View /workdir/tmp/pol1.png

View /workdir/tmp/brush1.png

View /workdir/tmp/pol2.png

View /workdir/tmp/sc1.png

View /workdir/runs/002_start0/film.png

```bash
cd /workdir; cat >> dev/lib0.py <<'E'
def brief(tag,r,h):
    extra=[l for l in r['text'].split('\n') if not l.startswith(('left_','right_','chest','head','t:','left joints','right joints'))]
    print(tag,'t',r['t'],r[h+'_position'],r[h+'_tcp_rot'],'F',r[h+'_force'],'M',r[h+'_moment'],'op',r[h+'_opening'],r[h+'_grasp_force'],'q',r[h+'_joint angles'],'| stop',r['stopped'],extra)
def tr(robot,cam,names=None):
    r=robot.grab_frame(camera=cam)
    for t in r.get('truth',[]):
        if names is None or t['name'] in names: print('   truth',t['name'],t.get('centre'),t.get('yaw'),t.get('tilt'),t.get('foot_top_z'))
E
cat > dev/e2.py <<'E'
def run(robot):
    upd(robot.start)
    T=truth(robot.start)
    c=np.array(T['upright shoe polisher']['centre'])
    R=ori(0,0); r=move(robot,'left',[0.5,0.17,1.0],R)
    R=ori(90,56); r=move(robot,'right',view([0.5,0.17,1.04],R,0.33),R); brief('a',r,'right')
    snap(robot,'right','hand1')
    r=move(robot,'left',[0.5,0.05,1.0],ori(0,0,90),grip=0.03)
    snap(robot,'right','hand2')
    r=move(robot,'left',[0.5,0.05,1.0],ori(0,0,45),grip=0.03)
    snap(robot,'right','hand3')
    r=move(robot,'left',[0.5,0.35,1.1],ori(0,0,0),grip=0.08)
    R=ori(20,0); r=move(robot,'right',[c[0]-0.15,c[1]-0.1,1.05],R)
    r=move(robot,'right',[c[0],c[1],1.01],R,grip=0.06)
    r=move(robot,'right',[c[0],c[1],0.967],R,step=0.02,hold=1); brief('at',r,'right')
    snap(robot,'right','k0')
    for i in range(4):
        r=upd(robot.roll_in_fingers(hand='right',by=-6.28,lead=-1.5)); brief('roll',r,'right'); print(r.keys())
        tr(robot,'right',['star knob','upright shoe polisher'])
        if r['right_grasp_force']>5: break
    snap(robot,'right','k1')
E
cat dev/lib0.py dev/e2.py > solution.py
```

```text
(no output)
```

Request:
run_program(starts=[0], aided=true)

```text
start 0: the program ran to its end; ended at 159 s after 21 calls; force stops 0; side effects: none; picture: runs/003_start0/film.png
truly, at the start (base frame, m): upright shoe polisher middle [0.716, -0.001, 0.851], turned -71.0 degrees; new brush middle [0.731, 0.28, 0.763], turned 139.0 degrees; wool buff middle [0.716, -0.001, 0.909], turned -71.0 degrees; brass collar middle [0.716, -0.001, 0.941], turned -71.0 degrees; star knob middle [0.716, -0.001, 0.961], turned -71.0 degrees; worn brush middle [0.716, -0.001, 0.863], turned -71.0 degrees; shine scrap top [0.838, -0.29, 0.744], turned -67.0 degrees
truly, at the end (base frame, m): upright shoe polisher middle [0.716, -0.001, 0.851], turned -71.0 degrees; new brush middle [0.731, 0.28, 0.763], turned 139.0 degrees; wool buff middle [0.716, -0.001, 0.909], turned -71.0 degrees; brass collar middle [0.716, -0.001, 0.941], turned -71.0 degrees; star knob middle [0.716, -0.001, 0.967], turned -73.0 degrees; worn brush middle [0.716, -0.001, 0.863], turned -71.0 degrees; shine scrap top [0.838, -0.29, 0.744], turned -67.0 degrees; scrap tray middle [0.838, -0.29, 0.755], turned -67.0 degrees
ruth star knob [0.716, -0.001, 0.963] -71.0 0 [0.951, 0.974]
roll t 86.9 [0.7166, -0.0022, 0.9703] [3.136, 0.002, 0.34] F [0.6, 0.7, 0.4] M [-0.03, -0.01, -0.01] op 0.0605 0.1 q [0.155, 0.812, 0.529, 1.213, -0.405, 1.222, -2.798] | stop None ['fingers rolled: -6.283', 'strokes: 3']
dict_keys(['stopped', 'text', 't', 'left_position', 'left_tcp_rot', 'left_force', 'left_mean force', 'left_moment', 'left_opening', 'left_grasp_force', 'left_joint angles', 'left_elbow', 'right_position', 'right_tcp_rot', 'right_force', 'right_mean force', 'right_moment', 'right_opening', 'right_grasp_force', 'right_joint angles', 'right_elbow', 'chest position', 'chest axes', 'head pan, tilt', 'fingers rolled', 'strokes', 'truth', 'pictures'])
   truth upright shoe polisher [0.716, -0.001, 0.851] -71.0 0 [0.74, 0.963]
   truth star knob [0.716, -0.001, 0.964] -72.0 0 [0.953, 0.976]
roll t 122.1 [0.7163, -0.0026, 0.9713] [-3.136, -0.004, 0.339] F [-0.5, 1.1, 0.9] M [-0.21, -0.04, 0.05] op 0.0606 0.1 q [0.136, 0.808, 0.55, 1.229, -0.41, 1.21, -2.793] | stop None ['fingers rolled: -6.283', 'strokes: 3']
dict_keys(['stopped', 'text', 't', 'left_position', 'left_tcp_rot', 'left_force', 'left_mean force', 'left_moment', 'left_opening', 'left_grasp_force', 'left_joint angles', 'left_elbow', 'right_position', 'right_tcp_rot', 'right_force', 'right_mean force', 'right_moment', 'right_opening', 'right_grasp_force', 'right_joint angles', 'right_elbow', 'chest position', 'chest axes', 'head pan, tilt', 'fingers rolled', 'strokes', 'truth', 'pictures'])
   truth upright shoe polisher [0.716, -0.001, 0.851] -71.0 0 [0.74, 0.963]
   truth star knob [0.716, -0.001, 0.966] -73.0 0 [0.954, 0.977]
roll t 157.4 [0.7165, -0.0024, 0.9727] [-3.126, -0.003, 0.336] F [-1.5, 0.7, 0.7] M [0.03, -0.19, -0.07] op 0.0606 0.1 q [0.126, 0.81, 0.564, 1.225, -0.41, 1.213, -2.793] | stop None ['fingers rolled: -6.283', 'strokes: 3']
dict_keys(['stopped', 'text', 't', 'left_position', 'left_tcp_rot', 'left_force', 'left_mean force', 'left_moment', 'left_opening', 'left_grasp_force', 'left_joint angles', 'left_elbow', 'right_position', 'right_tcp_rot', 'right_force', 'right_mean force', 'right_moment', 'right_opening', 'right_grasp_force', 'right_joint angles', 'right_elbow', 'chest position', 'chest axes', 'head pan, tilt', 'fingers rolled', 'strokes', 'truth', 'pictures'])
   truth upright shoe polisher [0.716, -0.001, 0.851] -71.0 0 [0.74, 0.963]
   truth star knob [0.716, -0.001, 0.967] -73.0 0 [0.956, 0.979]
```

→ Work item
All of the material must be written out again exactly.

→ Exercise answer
View /workdir/tmp/pol1.png

View /workdir/tmp/brush1.png

View /workdir/tmp/pol2.png

View /workdir/tmp/sc1.png

View /workdir/runs/002_start0/film.png

```bash
cd /workdir; cat >> dev/lib0.py <<'E'
def brief(tag,r,h):
    extra=[l for l in r['text'].split('\n') if not l.startswith(('left_','right_','chest','head','t:','left joints','right joints'))]
    print(tag,'t',r['t'],r[h+'_position'],r[h+'_tcp_rot'],'F',r[h+'_force'],'M',r[h+'_moment'],'op',r[h+'_opening'],r[h+'_grasp_force'],'q',r[h+'_joint angles'],'| stop',r['stopped'],extra)
def tr(robot,cam,names=None):
    r=robot.grab_frame(camera=cam)
    for t in r.get('truth',[]):
        if names is None or t['name'] in names: print('   truth',t['name'],t.get('centre'),t.get('yaw'),t.get('tilt'),t.get('foot_top_z'))
E
cat > dev/e2.py <<'E'
def run(robot):
    upd(robot.start)
    T=truth(robot.start)
    c=np.array(T['upright shoe polisher']['centre'])
    R=ori(0,0); r=move(robot,'left',[0.5,0.17,1.0],R)
    R=ori(90,56); r=move(robot,'right',view([0.5,0.17,1.04],R,0.33),R); brief('a',r,'right')
    snap(robot,'right','hand1')
    r=move(robot,'left',[0.5,0.05,1.0],ori(0,0,90),grip=0.03)
    snap(robot,'right','hand2')
    r=move(robot,'left',[0.5,0.05,1.0],ori(0,0,45),grip=0.03)
    snap(robot,'right','hand3')
    r=move(robot,'left',[0.5,0.35,1.1],ori(0,0,0),grip=0.08)
    R=ori(20,0); r=move(robot,'right',[c[0]-0.15,c[1]-0.1,1.05],R)
    r=move(robot,'right',[c[0],c[1],1.01],R,grip=0.06)
    r=move(robot,'right',[c[0],c[1],0.967],R,step=0.02,hold=1); brief('at',r,'right')
    snap(robot,'right','k0')
    for i in range(4):
        r=upd(robot.roll_in_fingers(hand='right',by=-6.28,lead=-1.5)); brief('roll',r,'right'); print(r.keys())
        tr(robot,'right',['star knob','upright shoe polisher'])
        if r['right_grasp_force']>5: break
    snap(robot,'right','k1')
E
cat dev/lib0.py dev/e2.py > solution.py
```

```text
(no output)
```

Request:
run_program(starts=[0], aided=true)

```text
start 0: the program ran to its end; ended at 159 s after 21 calls; force stops 0; side effects: none; picture: runs/003_start0/film.png
truly, at the start (base frame, m): upright shoe polisher middle [0.716, -0.001, 0.851], turned -71.0 degrees; new brush middle [0.731, 0.28, 0.763], turned 139.0 degrees; wool buff middle [0.716, -0.001, 0.909], turned -71.0 degrees; brass collar middle [0.716, -0.001, 0.941], turned -71.0 degrees; star knob middle [0.716, -0.001, 0.961], turned -71.0 degrees; worn brush middle [0.716, -0.001, 0.863], turned -71.0 degrees; shine scrap top [0.838, -0.29, 0.744], turned -67.0 degrees
truly, at the end (base frame, m): upright shoe polisher middle [0.716, -0.001, 0.851], turned -71.0 degrees; new brush middle [0.731, 0.28, 0.763], turned 139.0 degrees; wool buff middle [0.716, -0.001, 0.909], turned -71.0 degrees; brass collar middle [0.716, -0.001, 0.941], turned -71.0 degrees; star knob middle [0.716, -0.001, 0.967], turned -73.0 degrees; worn brush middle [0.716, -0.001, 0.863], turned -71.0 degrees; shine scrap top [0.838, -0.29, 0.744], turned -67.0 degrees; scrap tray middle [0.838, -0.29, 0.755], turned -67.0 degrees
ruth star knob [0.716, -0.001, 0.963] -71.0 0 [0.951, 0.974]
roll t 86.9 [0.7166, -0.0022, 0.9703] [3.136, 0.002, 0.34] F [0.6, 0.7, 0.4] M [-0.03, -0.01, -0.01] op 0.0605 0.1 q [0.155, 0.812, 0.529, 1.213, -0.405, 1.222, -2.798] | stop None ['fingers rolled: -6.283', 'strokes: 3']
dict_keys(['stopped', 'text', 't', 'left_position', 'left_tcp_rot', 'left_force', 'left_mean force', 'left_moment', 'left_opening', 'left_grasp_force', 'left_joint angles', 'left_elbow', 'right_position', 'right_tcp_rot', 'right_force', 'right_mean force', 'right_moment', 'right_opening', 'right_grasp_force', 'right_joint angles', 'right_elbow', 'chest position', 'chest axes', 'head pan, tilt', 'fingers rolled', 'strokes', 'truth', 'pictures'])
   truth upright shoe polisher [0.716, -0.001, 0.851] -71.0 0 [0.74, 0.963]
   truth star knob [0.716, -0.001, 0.964] -72.0 0 [0.953, 0.976]
roll t 122.1 [0.7163, -0.0026, 0.9713] [-3.136, -0.004, 0.339] F [-0.5, 1.1, 0.9] M [-0.21, -0.04, 0.05] op 0.0606 0.1 q [0.136, 0.808, 0.55, 1.229, -0.41, 1.21, -2.793] | stop None ['fingers rolled: -6.283', 'strokes: 3']
dict_keys(['stopped', 'text', 't', 'left_position', 'left_tcp_rot', 'left_force', 'left_mean force', 'left_moment', 'left_opening', 'left_grasp_force', 'left_joint angles', 'left_elbow', 'right_position', 'right_tcp_rot', 'right_force', 'right_mean force', 'right_moment', 'right_opening', 'right_grasp_force', 'right_joint angles', 'right_elbow', 'chest position', 'chest axes', 'head pan, tilt', 'fingers rolled', 'strokes', 'truth', 'pictures'])
   truth upright shoe polisher [0.716, -0.001, 0.851] -71.0 0 [0.74, 0.963]
   truth star knob [0.716, -0.001, 0.966] -73.0 0 [0.954, 0.977]
roll t 157.4 [0.7165, -0.0024, 0.9727] [-3.126, -0.003, 0.336] F [-1.5, 0.7, 0.7] M [0.03, -0.19, -0.07] op 0.0606 0.1 q [0.126, 0.81, 0.564, 1.225, -0.41, 1.213, -2.793] | stop None ['fingers rolled: -6.283', 'strokes: 3']
dict_keys(['stopped', 'text', 't', 'left_position', 'left_tcp_rot', 'left_force', 'left_mean force', 'left_moment', 'left_opening', 'left_grasp_force', 'left_joint angles', 'left_elbow', 'right_position', 'right_tcp_rot', 'right_force', 'right_mean force', 'right_moment', 'right_opening', 'right_grasp_force', 'right_joint angles', 'right_elbow', 'chest position', 'chest axes', 'head pan, tilt', 'fingers rolled', 'strokes', 'truth', 'pictures'])
   truth upright shoe polisher [0.716, -0.001, 0.851] -71.0 0 [0.74, 0.963]
   truth star knob [0.716, -0.001, 0.967] -73.0 0 [0.956, 0.979]
```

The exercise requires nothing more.